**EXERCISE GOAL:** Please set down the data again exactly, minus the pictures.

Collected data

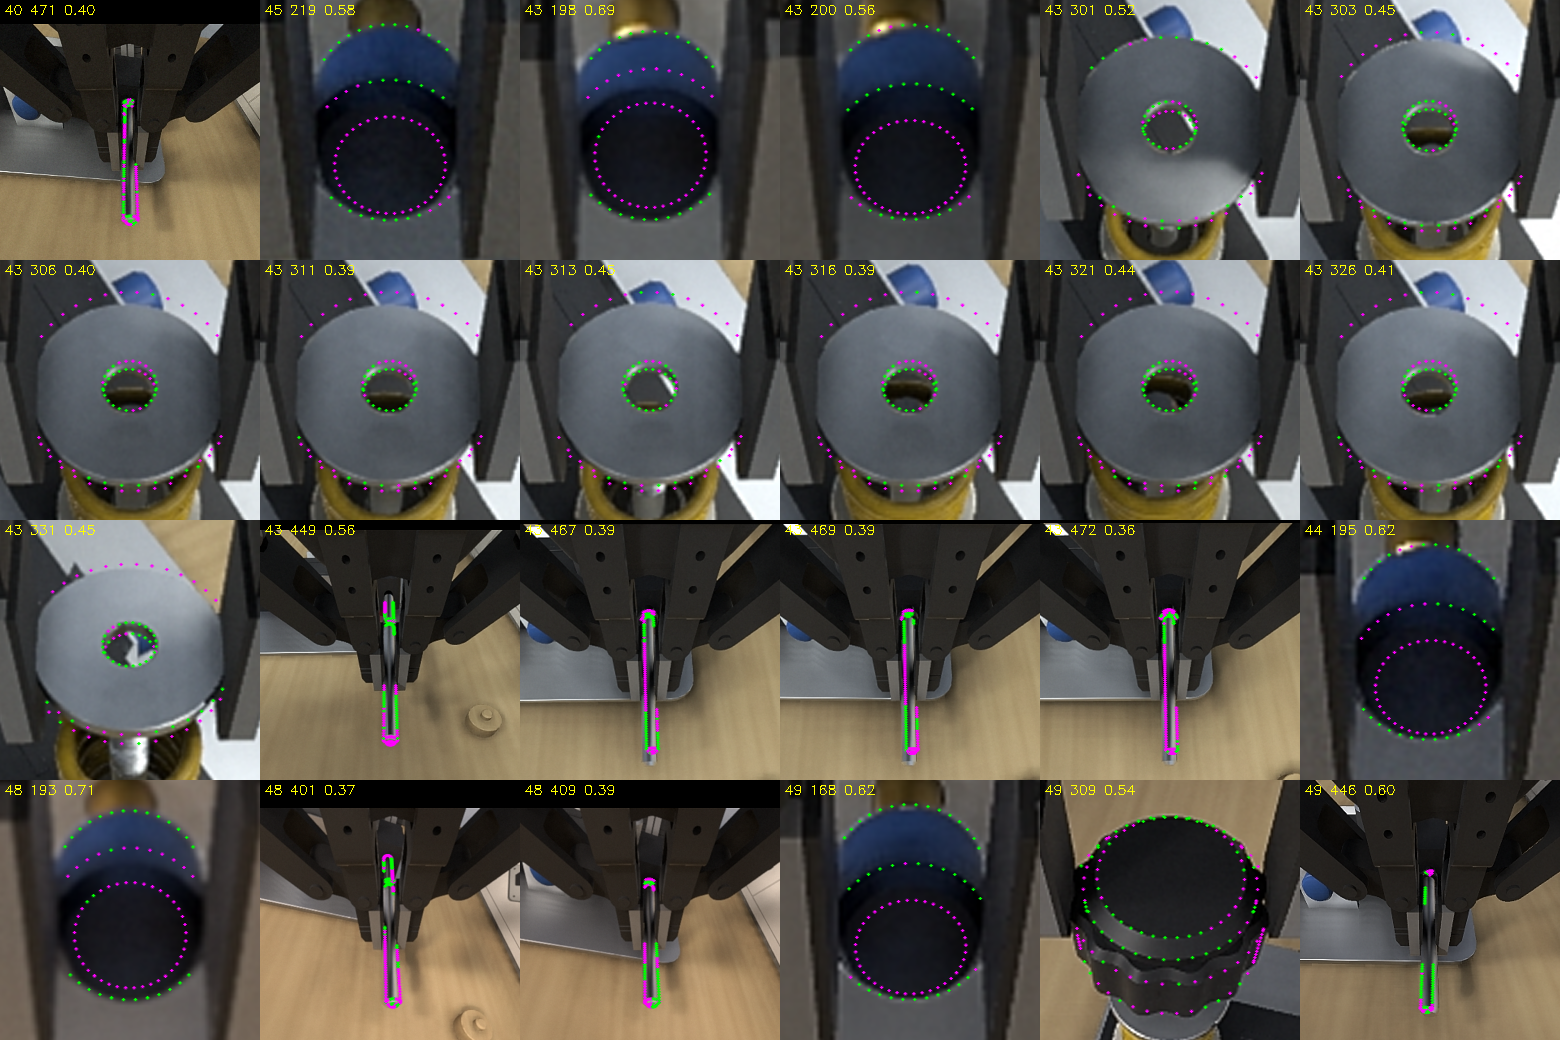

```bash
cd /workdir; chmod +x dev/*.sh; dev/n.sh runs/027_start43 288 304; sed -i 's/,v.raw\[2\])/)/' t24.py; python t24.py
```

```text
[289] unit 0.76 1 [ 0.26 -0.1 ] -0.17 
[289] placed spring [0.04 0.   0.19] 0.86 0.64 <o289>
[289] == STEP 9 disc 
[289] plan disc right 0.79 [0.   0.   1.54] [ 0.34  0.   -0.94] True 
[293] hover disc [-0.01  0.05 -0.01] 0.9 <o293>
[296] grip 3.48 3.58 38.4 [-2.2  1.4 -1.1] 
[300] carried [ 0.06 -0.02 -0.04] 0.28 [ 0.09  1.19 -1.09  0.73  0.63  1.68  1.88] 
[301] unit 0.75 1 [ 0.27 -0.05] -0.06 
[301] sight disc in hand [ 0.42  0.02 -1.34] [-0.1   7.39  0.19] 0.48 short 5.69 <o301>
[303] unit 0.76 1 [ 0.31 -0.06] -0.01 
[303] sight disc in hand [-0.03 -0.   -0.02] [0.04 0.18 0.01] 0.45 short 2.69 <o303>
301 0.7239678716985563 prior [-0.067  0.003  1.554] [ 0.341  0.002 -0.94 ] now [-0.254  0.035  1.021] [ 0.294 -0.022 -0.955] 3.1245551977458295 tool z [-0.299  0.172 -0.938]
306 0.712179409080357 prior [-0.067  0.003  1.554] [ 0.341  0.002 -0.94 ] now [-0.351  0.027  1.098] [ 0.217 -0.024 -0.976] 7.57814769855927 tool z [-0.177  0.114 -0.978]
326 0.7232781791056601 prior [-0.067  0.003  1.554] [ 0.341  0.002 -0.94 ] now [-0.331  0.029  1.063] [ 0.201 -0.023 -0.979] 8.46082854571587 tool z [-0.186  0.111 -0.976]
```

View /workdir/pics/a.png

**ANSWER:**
```bash
cd /workdir; chmod +x dev/*.sh; dev/n.sh runs/027_start43 288 304; sed -i 's/,v.raw\[2\])/)/' t24.py; python t24.py
```

```text
[289] unit 0.76 1 [ 0.26 -0.1 ] -0.17 
[289] placed spring [0.04 0.   0.19] 0.86 0.64 <o289>
[289] == STEP 9 disc 
[289] plan disc right 0.79 [0.   0.   1.54] [ 0.34  0.   -0.94] True 
[293] hover disc [-0.01  0.05 -0.01] 0.9 <o293>
[296] grip 3.48 3.58 38.4 [-2.2  1.4 -1.1] 
[300] carried [ 0.06 -0.02 -0.04] 0.28 [ 0.09  1.19 -1.09  0.73  0.63  1.68  1.88] 
[301] unit 0.75 1 [ 0.27 -0.05] -0.06 
[301] sight disc in hand [ 0.42  0.02 -1.34] [-0.1   7.39  0.19] 0.48 short 5.69 <o301>
[303] unit 0.76 1 [ 0.31 -0.06] -0.01 
[303] sight disc in hand [-0.03 -0.   -0.02] [0.04 0.18 0.01] 0.45 short 2.69 <o303>
301 0.7239678716985563 prior [-0.067  0.003  1.554] [ 0.341  0.002 -0.94 ] now [-0.254  0.035  1.021] [ 0.294 -0.022 -0.955] 3.1245551977458295 tool z [-0.299  0.172 -0.938]
306 0.712179409080357 prior [-0.067  0.003  1.554] [ 0.341  0.002 -0.94 ] now [-0.351  0.027  1.098] [ 0.217 -0.024 -0.976] 7.57814769855927 tool z [-0.177  0.114 -0.978]
326 0.7232781791056601 prior [-0.067  0.003  1.554] [ 0.341  0.002 -0.94 ] now [-0.331  0.029  1.063] [ 0.201 -0.023 -0.979] 8.46082854571587 tool z [-0.186  0.111 -0.976]
```

View /workdir/pics/a.png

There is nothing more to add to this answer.